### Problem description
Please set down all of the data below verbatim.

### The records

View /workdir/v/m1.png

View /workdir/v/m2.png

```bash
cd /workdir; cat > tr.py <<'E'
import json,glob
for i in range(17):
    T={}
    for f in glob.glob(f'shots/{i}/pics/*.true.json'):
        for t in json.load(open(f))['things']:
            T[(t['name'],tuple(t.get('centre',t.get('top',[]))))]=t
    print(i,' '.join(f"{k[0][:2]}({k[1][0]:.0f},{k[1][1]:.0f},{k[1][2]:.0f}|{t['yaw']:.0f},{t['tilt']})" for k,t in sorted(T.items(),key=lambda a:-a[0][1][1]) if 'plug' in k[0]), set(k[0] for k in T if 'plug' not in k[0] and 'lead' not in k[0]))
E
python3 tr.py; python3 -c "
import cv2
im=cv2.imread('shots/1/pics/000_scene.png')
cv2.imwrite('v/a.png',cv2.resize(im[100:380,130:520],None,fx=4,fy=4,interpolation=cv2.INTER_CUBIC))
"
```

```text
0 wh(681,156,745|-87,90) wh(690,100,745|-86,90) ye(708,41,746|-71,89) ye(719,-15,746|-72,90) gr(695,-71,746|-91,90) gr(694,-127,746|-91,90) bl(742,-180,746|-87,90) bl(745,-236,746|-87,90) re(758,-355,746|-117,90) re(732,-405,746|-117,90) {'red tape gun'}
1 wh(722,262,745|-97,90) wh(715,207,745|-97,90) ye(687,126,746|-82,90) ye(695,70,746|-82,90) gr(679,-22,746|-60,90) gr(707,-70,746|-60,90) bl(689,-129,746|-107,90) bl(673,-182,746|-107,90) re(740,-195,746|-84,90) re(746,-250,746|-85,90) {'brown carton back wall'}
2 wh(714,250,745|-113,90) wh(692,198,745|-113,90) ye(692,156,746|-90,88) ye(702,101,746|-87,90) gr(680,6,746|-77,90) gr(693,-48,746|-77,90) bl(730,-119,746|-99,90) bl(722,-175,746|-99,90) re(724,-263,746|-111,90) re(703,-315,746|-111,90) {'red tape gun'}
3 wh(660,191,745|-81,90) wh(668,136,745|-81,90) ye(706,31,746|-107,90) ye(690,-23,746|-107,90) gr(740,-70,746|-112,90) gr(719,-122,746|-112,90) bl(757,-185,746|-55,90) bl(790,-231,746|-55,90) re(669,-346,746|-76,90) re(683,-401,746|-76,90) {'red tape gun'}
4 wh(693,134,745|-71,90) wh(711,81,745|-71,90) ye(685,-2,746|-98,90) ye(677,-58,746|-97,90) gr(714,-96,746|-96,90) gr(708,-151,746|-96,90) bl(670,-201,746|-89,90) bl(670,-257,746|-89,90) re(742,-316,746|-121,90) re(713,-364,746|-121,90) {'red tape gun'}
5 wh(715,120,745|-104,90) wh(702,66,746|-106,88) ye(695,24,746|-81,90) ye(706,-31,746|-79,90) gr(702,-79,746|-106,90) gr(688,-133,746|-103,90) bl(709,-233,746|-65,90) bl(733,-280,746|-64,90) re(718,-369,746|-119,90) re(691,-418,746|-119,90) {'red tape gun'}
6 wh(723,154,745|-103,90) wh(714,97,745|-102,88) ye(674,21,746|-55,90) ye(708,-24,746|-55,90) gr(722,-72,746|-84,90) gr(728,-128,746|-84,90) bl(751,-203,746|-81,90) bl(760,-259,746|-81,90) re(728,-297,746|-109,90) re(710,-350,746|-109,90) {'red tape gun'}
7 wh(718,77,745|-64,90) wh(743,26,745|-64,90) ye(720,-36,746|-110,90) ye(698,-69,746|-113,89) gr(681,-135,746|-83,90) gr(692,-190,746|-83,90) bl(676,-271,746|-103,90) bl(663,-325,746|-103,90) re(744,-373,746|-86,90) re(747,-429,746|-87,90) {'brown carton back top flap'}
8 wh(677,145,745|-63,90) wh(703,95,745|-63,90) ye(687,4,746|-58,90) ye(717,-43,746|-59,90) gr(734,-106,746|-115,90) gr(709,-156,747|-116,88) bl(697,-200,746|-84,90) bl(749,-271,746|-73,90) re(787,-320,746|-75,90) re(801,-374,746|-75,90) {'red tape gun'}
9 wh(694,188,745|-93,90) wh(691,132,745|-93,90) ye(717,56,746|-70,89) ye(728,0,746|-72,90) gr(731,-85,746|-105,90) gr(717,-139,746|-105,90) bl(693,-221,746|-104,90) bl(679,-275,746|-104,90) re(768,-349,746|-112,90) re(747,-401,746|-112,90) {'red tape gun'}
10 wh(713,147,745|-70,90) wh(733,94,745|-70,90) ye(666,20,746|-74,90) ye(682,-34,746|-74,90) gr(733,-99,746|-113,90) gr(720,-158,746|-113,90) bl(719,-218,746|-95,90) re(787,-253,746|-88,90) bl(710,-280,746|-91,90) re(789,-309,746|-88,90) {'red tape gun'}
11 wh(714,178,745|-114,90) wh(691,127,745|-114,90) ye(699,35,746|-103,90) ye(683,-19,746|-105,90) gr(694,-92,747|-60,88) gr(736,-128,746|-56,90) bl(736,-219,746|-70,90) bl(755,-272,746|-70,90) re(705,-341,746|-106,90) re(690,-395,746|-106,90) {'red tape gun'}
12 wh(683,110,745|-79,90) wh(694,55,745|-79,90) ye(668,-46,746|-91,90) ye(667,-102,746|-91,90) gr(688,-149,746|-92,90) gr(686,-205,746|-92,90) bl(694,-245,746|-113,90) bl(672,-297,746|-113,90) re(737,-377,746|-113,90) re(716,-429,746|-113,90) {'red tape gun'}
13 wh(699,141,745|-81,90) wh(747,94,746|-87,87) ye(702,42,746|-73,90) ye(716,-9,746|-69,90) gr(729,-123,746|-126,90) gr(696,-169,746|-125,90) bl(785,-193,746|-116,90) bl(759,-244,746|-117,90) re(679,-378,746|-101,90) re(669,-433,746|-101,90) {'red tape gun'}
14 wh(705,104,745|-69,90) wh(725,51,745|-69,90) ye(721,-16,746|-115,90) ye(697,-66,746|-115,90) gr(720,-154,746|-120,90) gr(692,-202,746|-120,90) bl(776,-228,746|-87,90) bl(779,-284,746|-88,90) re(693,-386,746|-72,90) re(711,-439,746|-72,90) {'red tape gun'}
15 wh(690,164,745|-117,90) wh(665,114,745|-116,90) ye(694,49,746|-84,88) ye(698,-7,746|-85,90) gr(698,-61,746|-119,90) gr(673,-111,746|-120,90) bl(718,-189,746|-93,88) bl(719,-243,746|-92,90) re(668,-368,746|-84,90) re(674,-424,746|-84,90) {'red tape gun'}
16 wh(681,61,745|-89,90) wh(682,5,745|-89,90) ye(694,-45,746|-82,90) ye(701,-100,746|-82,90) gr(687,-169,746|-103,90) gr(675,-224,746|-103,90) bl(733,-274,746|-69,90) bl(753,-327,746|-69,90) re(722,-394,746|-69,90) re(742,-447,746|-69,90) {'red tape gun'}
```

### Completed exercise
View /workdir/v/m1.png

View /workdir/v/m2.png

```bash
cd /workdir; cat > tr.py <<'E'
import json,glob
for i in range(17):
    T={}
    for f in glob.glob(f'shots/{i}/pics/*.true.json'):
        for t in json.load(open(f))['things']:
            T[(t['name'],tuple(t.get('centre',t.get('top',[]))))]=t
    print(i,' '.join(f"{k[0][:2]}({k[1][0]:.0f},{k[1][1]:.0f},{k[1][2]:.0f}|{t['yaw']:.0f},{t['tilt']})" for k,t in sorted(T.items(),key=lambda a:-a[0][1][1]) if 'plug' in k[0]), set(k[0] for k in T if 'plug' not in k[0] and 'lead' not in k[0]))
E
python3 tr.py; python3 -c "
import cv2
im=cv2.imread('shots/1/pics/000_scene.png')
cv2.imwrite('v/a.png',cv2.resize(im[100:380,130:520],None,fx=4,fy=4,interpolation=cv2.INTER_CUBIC))
"
```

```text
0 wh(681,156,745|-87,90) wh(690,100,745|-86,90) ye(708,41,746|-71,89) ye(719,-15,746|-72,90) gr(695,-71,746|-91,90) gr(694,-127,746|-91,90) bl(742,-180,746|-87,90) bl(745,-236,746|-87,90) re(758,-355,746|-117,90) re(732,-405,746|-117,90) {'red tape gun'}
1 wh(722,262,745|-97,90) wh(715,207,745|-97,90) ye(687,126,746|-82,90) ye(695,70,746|-82,90) gr(679,-22,746|-60,90) gr(707,-70,746|-60,90) bl(689,-129,746|-107,90) bl(673,-182,746|-107,90) re(740,-195,746|-84,90) re(746,-250,746|-85,90) {'brown carton back wall'}
2 wh(714,250,745|-113,90) wh(692,198,745|-113,90) ye(692,156,746|-90,88) ye(702,101,746|-87,90) gr(680,6,746|-77,90) gr(693,-48,746|-77,90) bl(730,-119,746|-99,90) bl(722,-175,746|-99,90) re(724,-263,746|-111,90) re(703,-315,746|-111,90) {'red tape gun'}
3 wh(660,191,745|-81,90) wh(668,136,745|-81,90) ye(706,31,746|-107,90) ye(690,-23,746|-107,90) gr(740,-70,746|-112,90) gr(719,-122,746|-112,90) bl(757,-185,746|-55,90) bl(790,-231,746|-55,90) re(669,-346,746|-76,90) re(683,-401,746|-76,90) {'red tape gun'}
4 wh(693,134,745|-71,90) wh(711,81,745|-71,90) ye(685,-2,746|-98,90) ye(677,-58,746|-97,90) gr(714,-96,746|-96,90) gr(708,-151,746|-96,90) bl(670,-201,746|-89,90) bl(670,-257,746|-89,90) re(742,-316,746|-121,90) re(713,-364,746|-121,90) {'red tape gun'}
5 wh(715,120,745|-104,90) wh(702,66,746|-106,88) ye(695,24,746|-81,90) ye(706,-31,746|-79,90) gr(702,-79,746|-106,90) gr(688,-133,746|-103,90) bl(709,-233,746|-65,90) bl(733,-280,746|-64,90) re(718,-369,746|-119,90) re(691,-418,746|-119,90) {'red tape gun'}
6 wh(723,154,745|-103,90) wh(714,97,745|-102,88) ye(674,21,746|-55,90) ye(708,-24,746|-55,90) gr(722,-72,746|-84,90) gr(728,-128,746|-84,90) bl(751,-203,746|-81,90) bl(760,-259,746|-81,90) re(728,-297,746|-109,90) re(710,-350,746|-109,90) {'red tape gun'}
7 wh(718,77,745|-64,90) wh(743,26,745|-64,90) ye(720,-36,746|-110,90) ye(698,-69,746|-113,89) gr(681,-135,746|-83,90) gr(692,-190,746|-83,90) bl(676,-271,746|-103,90) bl(663,-325,746|-103,90) re(744,-373,746|-86,90) re(747,-429,746|-87,90) {'brown carton back top flap'}
8 wh(677,145,745|-63,90) wh(703,95,745|-63,90) ye(687,4,746|-58,90) ye(717,-43,746|-59,90) gr(734,-106,746|-115,90) gr(709,-156,747|-116,88) bl(697,-200,746|-84,90) bl(749,-271,746|-73,90) re(787,-320,746|-75,90) re(801,-374,746|-75,90) {'red tape gun'}
9 wh(694,188,745|-93,90) wh(691,132,745|-93,90) ye(717,56,746|-70,89) ye(728,0,746|-72,90) gr(731,-85,746|-105,90) gr(717,-139,746|-105,90) bl(693,-221,746|-104,90) bl(679,-275,746|-104,90) re(768,-349,746|-112,90) re(747,-401,746|-112,90) {'red tape gun'}
10 wh(713,147,745|-70,90) wh(733,94,745|-70,90) ye(666,20,746|-74,90) ye(682,-34,746|-74,90) gr(733,-99,746|-113,90) gr(720,-158,746|-113,90) bl(719,-218,746|-95,90) re(787,-253,746|-88,90) bl(710,-280,746|-91,90) re(789,-309,746|-88,90) {'red tape gun'}
11 wh(714,178,745|-114,90) wh(691,127,745|-114,90) ye(699,35,746|-103,90) ye(683,-19,746|-105,90) gr(694,-92,747|-60,88) gr(736,-128,746|-56,90) bl(736,-219,746|-70,90) bl(755,-272,746|-70,90) re(705,-341,746|-106,90) re(690,-395,746|-106,90) {'red tape gun'}
12 wh(683,110,745|-79,90) wh(694,55,745|-79,90) ye(668,-46,746|-91,90) ye(667,-102,746|-91,90) gr(688,-149,746|-92,90) gr(686,-205,746|-92,90) bl(694,-245,746|-113,90) bl(672,-297,746|-113,90) re(737,-377,746|-113,90) re(716,-429,746|-113,90) {'red tape gun'}
13 wh(699,141,745|-81,90) wh(747,94,746|-87,87) ye(702,42,746|-73,90) ye(716,-9,746|-69,90) gr(729,-123,746|-126,90) gr(696,-169,746|-125,90) bl(785,-193,746|-116,90) bl(759,-244,746|-117,90) re(679,-378,746|-101,90) re(669,-433,746|-101,90) {'red tape gun'}
14 wh(705,104,745|-69,90) wh(725,51,745|-69,90) ye(721,-16,746|-115,90) ye(697,-66,746|-115,90) gr(720,-154,746|-120,90) gr(692,-202,746|-120,90) bl(776,-228,746|-87,90) bl(779,-284,746|-88,90) re(693,-386,746|-72,90) re(711,-439,746|-72,90) {'red tape gun'}
15 wh(690,164,745|-117,90) wh(665,114,745|-116,90) ye(694,49,746|-84,88) ye(698,-7,746|-85,90) gr(698,-61,746|-119,90) gr(673,-111,746|-120,90) bl(718,-189,746|-93,88) bl(719,-243,746|-92,90) re(668,-368,746|-84,90) re(674,-424,746|-84,90) {'red tape gun'}
16 wh(681,61,745|-89,90) wh(682,5,745|-89,90) ye(694,-45,746|-82,90) ye(701,-100,746|-82,90) gr(687,-169,746|-103,90) gr(675,-224,746|-103,90) bl(733,-274,746|-69,90) bl(753,-327,746|-69,90) re(722,-394,746|-69,90) re(742,-447,746|-69,90) {'red tape gun'}
```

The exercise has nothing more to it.